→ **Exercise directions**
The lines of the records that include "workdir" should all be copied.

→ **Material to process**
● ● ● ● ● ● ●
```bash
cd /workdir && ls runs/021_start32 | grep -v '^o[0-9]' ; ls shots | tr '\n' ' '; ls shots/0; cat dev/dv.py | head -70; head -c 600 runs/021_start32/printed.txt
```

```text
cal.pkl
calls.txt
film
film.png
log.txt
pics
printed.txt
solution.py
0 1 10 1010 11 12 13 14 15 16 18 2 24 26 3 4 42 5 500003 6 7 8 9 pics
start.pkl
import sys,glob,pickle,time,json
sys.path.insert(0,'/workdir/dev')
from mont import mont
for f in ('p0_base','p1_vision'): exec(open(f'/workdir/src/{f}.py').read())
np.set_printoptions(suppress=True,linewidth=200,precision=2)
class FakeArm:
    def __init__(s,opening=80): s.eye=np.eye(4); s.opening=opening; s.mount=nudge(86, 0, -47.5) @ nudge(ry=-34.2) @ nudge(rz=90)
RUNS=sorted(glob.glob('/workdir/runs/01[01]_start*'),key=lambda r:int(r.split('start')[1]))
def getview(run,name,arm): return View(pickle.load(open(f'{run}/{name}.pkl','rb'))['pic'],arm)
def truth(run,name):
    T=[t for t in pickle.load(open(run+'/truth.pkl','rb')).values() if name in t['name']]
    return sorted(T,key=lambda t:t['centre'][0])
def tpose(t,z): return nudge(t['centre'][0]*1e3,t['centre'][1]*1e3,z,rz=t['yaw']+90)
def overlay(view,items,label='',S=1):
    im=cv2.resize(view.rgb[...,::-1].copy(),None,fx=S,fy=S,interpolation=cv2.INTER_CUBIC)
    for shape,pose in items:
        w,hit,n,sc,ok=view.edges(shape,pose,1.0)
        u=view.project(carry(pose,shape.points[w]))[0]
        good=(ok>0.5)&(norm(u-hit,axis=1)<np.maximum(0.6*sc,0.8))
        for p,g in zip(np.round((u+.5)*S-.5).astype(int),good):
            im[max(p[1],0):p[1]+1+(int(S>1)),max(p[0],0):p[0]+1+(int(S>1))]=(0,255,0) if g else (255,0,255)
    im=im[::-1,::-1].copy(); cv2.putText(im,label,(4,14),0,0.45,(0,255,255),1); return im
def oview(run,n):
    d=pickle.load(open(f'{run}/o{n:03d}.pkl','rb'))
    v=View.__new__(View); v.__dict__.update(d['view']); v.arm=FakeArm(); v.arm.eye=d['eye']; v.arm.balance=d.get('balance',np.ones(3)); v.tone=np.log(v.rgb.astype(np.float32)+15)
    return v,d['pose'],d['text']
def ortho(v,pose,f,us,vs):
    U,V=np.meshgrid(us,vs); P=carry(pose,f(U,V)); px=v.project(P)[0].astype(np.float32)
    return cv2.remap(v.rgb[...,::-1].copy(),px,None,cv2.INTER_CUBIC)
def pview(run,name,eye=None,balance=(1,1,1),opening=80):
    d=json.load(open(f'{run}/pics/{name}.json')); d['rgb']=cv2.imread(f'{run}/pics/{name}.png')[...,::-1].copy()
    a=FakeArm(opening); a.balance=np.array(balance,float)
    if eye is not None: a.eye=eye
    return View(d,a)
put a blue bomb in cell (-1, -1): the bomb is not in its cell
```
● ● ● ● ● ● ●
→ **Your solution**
cd /workdir && ls runs/021_start32 | grep -v '^o[0-9]' ; ls shots | tr '\n' ' '; ls shots/0; cat dev/dv.py | head -70; head -c 600 runs/021_start32/printed.txt
sys.path.insert(0,'/workdir/dev')
for f in ('p0_base','p1_vision'): exec(open(f'/workdir/src/{f}.py').read())
RUNS=sorted(glob.glob('/workdir/runs/01[01]_start*'),key=lambda r:int(r.split('start')[1]))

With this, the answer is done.